[This is the headline over an article published in Green Left Weekly on this date in 1997. It reads as follows:]
In response to US State Department criticism of his visit to Libya on October 23, South African President Nelson Mandela has accused the US administration of racism and condemned itsarrogance to dictate where South African leaders should go.
US officials had attempted to pressure Mandela into cancelling the visit, arguing that governments should have the lowest possible diplomatic contact with the government of Libya and proclaiming that they would be disappointed by any ratcheting up of South African-Libyan relations.
Mandela said his visit fulfilled a moral commitment to Libya, which supported us during our struggle when others were working with the apartheid regime. The US government said Mandela’s response to its warnings was unfortunate.
This is just the latest attempt by the US to force South Africa to cede to US policy in relation to governments it considers troublesome. Libya, along with Cuba, Iran and Syria, is top of that list.
In 1995, a proposed deal involving the storage of Iranian oil in South Africa was scrapped under pressure from the US. Soon afterwards, concerns were raised in the US Congress about South Africa’s relations with Cuba. The following year, discussions about a possible arms deal between South Africa and Syria were cancelled after strong condemnation and threats from the US.
The US campaign against Libya began when the September 1, 1969, revolution overthrew the US puppet King Idris, refused to renew foreign base agreements and nationalised US, French and British oil interests. Since then, the US and its allies have waged a covert and overt war against Libya, including a series of CIA-orchestrated assassination attempts, provocative incursions into Libyan territorial waters and the bombing of Tripoli and Benghazi in April 1986.
In 1992, the UN Security Council imposed sanctions on Libya which prohibit arms sales and flights to and from the country. These sanctions were ostensibly to punish Libya for so-called terrorist activities and to force it to extradite two Libyan agents accused by Britain and the US of the 1988 bombing of Pan Am flight 103 over Lockerbie in Scotland, which killed 270 people.
Libya, supported by the Organisation of African Unity (OAU), has proposed that the Lockerbie trial be held in a neutral country, conducted under Scottish law. In the words of Mandela, who has been mandated by the OAU to mediate between Britain and Libya on the issue: You can’t have a country like Britain, which is the complainant, the prosecutor and the judge at the same time.

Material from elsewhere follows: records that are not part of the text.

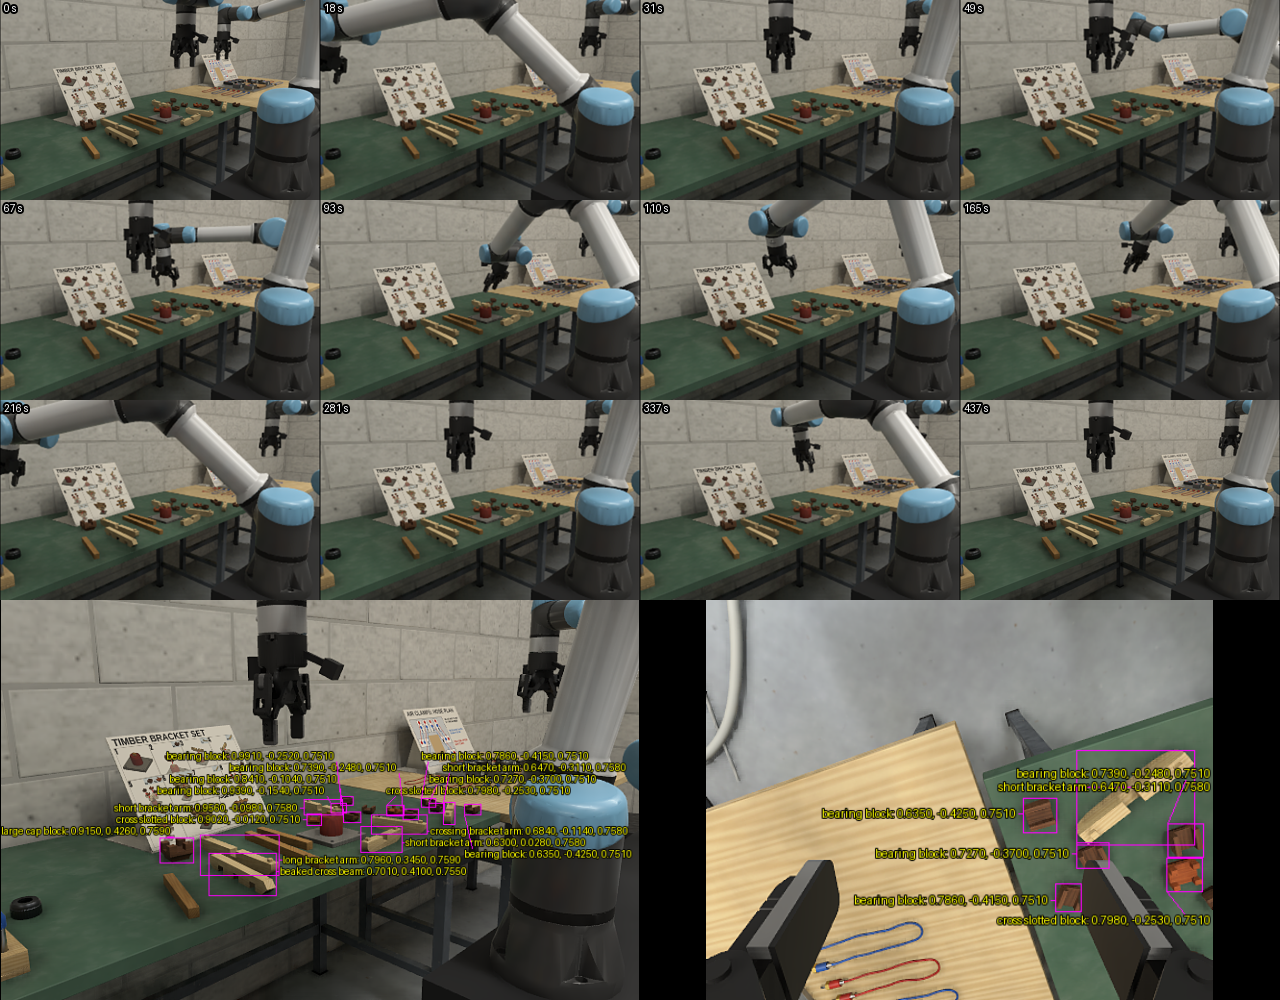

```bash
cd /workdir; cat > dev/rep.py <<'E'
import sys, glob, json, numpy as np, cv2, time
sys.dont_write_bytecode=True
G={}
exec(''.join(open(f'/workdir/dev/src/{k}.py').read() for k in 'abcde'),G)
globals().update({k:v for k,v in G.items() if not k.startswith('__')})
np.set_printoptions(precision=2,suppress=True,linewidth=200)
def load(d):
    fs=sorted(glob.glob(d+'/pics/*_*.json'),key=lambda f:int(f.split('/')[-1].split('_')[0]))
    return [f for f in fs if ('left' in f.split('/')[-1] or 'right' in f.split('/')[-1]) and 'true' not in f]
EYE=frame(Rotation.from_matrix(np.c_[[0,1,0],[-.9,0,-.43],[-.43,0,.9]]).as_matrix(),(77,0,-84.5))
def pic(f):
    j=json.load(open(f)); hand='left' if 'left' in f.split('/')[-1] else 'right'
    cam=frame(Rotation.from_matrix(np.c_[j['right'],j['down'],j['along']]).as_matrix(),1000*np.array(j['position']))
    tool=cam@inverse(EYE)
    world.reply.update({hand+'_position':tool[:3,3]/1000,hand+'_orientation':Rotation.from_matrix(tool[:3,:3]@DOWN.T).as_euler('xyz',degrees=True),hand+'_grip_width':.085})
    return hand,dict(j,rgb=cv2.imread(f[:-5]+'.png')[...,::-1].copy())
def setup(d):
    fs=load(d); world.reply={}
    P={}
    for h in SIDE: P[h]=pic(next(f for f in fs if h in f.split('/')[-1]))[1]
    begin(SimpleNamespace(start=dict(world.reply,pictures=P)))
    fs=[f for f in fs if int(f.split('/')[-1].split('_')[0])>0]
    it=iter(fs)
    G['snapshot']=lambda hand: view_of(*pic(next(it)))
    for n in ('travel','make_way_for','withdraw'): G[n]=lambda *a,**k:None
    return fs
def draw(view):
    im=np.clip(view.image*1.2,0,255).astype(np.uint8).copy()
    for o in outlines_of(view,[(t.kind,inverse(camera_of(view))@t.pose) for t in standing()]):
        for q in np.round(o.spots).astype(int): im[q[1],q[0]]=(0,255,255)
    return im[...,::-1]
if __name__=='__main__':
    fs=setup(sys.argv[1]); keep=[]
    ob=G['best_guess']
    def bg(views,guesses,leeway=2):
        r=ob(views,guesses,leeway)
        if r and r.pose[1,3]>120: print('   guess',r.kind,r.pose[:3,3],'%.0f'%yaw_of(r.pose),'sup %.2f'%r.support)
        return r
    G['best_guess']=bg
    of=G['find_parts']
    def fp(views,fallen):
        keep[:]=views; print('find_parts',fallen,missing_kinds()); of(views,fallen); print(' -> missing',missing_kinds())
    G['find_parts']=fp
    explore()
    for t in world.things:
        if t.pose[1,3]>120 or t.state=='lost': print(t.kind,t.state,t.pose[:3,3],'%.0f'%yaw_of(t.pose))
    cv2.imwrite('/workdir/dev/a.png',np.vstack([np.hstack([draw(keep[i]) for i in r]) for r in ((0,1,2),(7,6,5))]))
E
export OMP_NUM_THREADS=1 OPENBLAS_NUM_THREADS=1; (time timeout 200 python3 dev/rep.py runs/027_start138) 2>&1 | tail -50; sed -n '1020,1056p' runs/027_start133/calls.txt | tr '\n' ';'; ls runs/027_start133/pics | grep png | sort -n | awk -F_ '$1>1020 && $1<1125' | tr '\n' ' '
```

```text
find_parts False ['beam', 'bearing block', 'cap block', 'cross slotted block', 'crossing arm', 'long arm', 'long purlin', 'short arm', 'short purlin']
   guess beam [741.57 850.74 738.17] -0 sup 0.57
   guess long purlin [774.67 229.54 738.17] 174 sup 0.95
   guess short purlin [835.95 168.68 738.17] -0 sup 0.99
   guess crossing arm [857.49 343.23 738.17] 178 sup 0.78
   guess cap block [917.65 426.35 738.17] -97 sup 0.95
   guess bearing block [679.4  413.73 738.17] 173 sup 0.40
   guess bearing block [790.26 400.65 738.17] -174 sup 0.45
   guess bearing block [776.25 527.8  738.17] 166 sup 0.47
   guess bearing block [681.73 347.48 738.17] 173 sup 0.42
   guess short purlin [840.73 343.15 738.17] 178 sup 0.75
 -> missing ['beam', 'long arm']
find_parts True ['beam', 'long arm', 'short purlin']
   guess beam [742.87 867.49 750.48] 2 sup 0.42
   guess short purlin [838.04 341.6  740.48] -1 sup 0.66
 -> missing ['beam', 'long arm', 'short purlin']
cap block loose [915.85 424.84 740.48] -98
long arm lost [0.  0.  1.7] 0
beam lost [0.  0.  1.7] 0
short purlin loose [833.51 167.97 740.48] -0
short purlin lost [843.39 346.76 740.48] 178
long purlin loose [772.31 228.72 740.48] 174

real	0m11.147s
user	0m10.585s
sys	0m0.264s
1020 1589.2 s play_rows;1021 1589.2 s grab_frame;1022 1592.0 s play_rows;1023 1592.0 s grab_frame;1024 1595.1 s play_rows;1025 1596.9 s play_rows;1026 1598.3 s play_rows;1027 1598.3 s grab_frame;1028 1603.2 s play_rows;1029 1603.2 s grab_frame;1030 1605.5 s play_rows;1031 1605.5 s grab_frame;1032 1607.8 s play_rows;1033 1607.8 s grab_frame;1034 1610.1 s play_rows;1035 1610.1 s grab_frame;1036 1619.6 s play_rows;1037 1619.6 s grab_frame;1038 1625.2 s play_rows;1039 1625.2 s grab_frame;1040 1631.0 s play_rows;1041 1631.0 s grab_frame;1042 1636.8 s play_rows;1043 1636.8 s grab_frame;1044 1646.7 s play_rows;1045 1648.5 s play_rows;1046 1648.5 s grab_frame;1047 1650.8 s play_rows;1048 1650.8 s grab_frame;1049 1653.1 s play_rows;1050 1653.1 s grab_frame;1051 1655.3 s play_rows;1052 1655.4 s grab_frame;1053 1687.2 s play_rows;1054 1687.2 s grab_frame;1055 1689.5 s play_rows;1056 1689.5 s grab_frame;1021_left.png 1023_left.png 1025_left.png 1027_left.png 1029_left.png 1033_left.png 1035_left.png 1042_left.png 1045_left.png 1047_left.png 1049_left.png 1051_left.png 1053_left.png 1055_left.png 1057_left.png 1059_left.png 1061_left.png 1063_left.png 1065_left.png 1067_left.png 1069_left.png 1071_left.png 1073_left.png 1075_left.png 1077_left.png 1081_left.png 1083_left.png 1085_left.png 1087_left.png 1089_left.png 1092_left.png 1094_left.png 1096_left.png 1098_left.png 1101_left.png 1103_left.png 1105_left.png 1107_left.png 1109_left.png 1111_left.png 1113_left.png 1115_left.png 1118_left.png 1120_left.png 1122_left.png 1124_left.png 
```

For a country to combine the three roles, there can be no justice there.
The British families of those killed in the Lockerbie disaster have welcomed Mandela’s call and endorsed South Africa as a suitable venue for a trial.
The South African government has further angered the US by supporting the OAU’s demand that the UN lift the sanctions against Libya.
Last month the Arab states voted to permit planes carrying Libyan leader Muammar Qadhafi to land on their territory and to permit other flights for religious and humanitarian purposes.